Hypovolaemia as a trigger for AKI
Hypovolaemia is recognised as an important risk factor for AKI, inadequate assessment of hypovolaemia being flagged up as contributing to poor care in many patients in the NCEPOD AKI study (3). In a retrospective cohort study of patients admitted to a VA hospital, hypovolaemia was found to be more common in community acquired AKI than hospital acquired AKI (40). In keeping with this, in a community based study, Ali et al demonstrated hypovolaemia to be the precipitating factor for AKI in 32% of cases studied (10). However, hypovolaemia can be difficult to assess. In this context hypovolaemia almost always refers to ‘salt and water’ depletion rather than blood loss. McGee et al reviewed published literature on clinical assessment of hypovolaemia (41), finding clinical assessment of hypovolaemia due to causes other than blood loss to be unreliable. Most importantly, recognising the poor sensitivity of clinical assessment of hypovolaemia, these authors argue for a low threshold for measurement of creatinine, urea and electrolytes in clinical scenarios where hypovolaemia may be expected. These findings were reiterated by Sinert (42).

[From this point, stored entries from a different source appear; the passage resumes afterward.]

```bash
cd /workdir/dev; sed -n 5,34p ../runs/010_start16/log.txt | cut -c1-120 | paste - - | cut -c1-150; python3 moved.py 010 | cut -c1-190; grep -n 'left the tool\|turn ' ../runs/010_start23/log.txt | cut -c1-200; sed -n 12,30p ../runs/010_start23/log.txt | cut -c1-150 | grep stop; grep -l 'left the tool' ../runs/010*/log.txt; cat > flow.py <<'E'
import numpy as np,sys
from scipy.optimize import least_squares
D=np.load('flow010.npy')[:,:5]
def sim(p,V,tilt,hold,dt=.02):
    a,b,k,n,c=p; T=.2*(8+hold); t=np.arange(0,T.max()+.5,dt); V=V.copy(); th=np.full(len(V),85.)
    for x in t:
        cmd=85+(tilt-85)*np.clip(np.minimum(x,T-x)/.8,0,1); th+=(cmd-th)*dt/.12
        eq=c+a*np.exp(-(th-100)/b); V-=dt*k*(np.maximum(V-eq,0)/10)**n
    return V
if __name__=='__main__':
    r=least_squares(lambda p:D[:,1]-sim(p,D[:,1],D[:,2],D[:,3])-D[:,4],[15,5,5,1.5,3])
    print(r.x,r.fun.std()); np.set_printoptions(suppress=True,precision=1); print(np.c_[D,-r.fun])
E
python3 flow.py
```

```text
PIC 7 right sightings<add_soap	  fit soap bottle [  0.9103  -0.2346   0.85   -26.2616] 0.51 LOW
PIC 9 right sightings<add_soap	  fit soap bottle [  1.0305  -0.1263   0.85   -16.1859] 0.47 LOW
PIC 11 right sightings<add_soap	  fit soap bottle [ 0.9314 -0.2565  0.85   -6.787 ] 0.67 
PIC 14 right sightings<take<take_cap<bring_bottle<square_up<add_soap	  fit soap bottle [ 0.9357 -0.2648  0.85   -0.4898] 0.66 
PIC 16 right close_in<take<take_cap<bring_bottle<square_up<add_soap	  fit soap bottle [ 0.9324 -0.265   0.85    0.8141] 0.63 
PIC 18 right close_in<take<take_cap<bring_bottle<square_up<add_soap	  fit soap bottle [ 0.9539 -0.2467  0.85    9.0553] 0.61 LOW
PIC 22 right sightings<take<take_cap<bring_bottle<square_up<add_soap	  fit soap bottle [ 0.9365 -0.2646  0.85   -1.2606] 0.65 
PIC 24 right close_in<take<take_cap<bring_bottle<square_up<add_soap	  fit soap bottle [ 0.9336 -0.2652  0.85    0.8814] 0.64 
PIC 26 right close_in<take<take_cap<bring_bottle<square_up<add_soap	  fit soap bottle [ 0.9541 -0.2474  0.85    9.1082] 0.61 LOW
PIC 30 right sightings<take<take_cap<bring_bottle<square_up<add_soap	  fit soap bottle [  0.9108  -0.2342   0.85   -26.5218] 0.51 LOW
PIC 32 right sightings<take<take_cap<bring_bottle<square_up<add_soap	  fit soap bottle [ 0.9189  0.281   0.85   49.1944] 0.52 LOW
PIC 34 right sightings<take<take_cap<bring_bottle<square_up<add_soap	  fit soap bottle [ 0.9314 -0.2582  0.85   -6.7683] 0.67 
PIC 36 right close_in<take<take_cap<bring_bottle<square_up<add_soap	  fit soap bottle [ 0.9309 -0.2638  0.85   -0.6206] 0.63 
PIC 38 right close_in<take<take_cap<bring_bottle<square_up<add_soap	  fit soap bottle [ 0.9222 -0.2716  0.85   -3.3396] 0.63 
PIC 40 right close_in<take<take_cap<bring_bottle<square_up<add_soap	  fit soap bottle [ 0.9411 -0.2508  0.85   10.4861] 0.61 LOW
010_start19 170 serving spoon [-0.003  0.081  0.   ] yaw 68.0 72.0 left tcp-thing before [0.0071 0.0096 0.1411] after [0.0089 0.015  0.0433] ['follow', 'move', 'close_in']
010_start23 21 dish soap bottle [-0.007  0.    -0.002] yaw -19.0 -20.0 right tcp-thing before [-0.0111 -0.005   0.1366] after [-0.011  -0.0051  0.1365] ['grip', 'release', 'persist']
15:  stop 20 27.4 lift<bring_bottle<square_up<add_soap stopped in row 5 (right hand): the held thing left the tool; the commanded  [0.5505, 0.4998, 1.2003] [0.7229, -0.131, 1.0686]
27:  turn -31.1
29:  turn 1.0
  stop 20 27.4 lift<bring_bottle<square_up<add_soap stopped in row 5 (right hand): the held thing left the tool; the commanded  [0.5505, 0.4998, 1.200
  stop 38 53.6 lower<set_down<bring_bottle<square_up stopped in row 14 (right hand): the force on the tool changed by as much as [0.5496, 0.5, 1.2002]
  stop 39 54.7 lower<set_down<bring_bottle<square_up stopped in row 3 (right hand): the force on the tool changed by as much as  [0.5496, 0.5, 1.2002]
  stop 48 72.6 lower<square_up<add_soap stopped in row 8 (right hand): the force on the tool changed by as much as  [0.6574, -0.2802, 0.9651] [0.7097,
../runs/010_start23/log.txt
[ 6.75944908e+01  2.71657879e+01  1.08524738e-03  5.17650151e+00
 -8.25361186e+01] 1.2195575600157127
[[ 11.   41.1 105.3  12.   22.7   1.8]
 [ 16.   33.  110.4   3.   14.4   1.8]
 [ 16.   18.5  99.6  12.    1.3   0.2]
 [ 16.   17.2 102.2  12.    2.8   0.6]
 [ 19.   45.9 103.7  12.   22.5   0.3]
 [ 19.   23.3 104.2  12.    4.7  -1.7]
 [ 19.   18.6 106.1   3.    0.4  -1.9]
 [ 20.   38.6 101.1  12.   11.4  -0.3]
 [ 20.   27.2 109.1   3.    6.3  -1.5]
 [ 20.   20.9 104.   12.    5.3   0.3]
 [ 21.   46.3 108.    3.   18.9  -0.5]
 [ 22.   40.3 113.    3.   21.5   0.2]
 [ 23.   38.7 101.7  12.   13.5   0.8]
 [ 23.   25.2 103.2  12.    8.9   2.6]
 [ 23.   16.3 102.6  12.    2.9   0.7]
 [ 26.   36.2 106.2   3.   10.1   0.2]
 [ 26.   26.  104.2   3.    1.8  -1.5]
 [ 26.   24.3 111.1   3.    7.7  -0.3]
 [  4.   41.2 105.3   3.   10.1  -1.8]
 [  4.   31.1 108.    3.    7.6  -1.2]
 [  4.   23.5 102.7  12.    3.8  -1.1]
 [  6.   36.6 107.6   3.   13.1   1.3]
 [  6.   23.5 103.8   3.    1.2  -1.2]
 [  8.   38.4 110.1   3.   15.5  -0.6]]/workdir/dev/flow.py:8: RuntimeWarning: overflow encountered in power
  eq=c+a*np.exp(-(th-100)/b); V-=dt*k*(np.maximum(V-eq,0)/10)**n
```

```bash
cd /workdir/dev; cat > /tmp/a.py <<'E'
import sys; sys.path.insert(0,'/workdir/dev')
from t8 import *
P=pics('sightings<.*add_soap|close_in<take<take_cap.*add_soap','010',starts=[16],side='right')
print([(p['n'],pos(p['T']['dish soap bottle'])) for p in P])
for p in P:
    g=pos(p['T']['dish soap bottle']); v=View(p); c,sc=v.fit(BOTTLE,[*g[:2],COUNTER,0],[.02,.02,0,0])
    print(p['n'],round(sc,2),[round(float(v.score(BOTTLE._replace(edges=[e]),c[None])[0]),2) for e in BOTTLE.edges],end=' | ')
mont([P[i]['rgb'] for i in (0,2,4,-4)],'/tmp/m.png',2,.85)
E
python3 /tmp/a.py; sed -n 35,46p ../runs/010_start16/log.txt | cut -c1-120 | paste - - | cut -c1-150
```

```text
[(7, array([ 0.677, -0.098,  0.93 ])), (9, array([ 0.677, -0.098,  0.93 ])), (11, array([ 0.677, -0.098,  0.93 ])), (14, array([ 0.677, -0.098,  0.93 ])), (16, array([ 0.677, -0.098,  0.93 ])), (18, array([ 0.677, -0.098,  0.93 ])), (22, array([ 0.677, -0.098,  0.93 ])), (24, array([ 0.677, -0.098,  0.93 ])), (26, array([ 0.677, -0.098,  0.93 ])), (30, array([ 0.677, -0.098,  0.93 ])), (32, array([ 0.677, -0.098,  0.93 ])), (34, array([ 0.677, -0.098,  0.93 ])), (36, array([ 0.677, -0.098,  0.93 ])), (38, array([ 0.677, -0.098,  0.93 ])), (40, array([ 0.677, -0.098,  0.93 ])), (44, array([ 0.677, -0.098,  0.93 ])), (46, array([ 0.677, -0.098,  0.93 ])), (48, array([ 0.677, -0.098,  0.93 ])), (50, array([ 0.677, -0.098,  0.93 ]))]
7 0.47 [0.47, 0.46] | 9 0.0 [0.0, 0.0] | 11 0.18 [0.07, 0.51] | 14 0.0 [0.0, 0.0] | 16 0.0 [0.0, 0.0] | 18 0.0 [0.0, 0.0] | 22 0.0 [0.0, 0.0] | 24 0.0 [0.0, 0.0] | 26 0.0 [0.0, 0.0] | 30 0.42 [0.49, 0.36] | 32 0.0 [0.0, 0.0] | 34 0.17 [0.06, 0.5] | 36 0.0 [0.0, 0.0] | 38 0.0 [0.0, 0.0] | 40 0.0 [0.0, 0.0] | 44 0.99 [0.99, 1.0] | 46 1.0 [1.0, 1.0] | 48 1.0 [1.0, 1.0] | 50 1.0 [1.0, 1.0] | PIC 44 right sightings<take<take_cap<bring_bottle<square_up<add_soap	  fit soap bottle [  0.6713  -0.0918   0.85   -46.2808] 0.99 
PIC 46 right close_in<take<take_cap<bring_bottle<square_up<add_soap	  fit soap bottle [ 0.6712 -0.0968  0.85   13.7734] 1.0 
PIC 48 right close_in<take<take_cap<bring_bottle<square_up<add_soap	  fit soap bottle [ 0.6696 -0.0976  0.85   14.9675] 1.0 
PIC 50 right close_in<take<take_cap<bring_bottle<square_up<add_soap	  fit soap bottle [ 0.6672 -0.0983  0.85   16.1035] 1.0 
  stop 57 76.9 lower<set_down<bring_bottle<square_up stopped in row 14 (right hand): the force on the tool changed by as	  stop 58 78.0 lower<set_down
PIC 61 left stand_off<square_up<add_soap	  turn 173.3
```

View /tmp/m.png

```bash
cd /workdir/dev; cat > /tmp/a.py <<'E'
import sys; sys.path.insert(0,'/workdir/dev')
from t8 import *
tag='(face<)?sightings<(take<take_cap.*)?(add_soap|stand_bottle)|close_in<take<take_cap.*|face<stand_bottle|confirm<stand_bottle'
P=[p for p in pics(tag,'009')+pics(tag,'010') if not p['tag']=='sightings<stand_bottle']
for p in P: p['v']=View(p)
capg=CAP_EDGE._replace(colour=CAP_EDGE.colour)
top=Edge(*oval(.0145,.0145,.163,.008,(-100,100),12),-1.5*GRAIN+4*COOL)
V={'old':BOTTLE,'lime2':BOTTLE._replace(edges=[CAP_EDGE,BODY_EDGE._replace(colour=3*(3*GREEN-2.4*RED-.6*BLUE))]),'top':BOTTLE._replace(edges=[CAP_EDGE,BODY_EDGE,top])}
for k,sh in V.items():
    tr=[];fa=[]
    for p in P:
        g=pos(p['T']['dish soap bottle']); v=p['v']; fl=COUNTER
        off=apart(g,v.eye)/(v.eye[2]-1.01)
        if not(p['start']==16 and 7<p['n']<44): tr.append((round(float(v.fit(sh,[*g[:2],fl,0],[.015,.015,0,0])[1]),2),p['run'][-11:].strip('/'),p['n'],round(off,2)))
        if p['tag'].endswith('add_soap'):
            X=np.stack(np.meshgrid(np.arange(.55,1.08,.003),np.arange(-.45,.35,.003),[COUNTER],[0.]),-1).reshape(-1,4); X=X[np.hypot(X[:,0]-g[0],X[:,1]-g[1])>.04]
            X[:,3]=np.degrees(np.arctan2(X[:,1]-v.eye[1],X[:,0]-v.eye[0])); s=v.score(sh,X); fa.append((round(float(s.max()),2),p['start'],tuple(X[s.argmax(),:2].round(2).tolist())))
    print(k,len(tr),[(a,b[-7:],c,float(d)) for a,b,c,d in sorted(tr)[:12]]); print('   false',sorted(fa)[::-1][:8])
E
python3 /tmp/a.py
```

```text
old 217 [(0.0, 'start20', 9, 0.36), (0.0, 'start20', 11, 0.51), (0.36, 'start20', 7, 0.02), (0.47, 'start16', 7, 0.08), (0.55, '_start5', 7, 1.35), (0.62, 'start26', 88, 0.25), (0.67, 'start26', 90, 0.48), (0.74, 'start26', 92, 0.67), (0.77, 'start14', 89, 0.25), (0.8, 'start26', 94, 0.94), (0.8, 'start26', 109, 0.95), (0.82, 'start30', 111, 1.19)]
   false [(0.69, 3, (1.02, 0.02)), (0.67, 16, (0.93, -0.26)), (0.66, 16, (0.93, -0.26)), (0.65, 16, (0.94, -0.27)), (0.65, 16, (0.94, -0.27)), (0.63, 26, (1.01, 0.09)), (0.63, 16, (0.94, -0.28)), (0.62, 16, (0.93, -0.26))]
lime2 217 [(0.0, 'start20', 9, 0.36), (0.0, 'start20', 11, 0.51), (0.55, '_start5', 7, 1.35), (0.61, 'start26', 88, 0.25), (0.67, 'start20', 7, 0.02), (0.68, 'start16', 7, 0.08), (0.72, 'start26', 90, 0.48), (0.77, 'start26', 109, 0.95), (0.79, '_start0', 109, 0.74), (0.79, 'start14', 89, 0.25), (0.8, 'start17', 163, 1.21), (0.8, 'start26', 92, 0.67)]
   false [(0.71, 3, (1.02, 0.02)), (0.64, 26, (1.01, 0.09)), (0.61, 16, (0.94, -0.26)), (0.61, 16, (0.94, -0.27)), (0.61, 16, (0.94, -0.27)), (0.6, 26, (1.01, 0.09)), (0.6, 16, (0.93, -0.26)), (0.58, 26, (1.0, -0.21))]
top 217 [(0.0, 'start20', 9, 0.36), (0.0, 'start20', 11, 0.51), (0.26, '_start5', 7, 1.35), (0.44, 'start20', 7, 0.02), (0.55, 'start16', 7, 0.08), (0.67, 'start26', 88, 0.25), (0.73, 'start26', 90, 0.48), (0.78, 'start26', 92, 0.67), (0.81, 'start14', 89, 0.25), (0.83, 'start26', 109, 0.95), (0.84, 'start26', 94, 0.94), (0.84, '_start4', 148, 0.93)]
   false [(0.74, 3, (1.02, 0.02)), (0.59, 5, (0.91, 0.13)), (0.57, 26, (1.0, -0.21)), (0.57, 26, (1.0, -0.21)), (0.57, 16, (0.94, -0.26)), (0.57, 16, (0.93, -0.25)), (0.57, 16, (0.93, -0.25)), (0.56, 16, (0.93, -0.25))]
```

The ‘At Risk Patient’: Summary
Thus, the ‘at risk’ patient profile is typified by the elderly patient (>65 years) with T2DM receiving an ACEI. Acute insults might include an intercurrent infective illness, such as cellulitis, or administration of a NSAID, including over the counter preparations. Such patients are common in primary care emphasising how important it is for GPs to understand the pathophysiology, diagnosis and management of AKI.
Central to improved outcomes in AKI is recognition of the at risk patient.
Any patient with a reduced GFR (even if physiological eg age > 65 years) is at increased risk as they have less ‘spare capacity’ before critical levels of kidney function are reached.
Any comorbid conditions that reduce renal blood flow and/or glomerular perfusion are risk factors for AKI.
Any medications that cause intravascular volume depletion (diuretics) or inhibit glomerular vascular reflexes (NSAID, ACEI and ARB) are risk factors for AKI.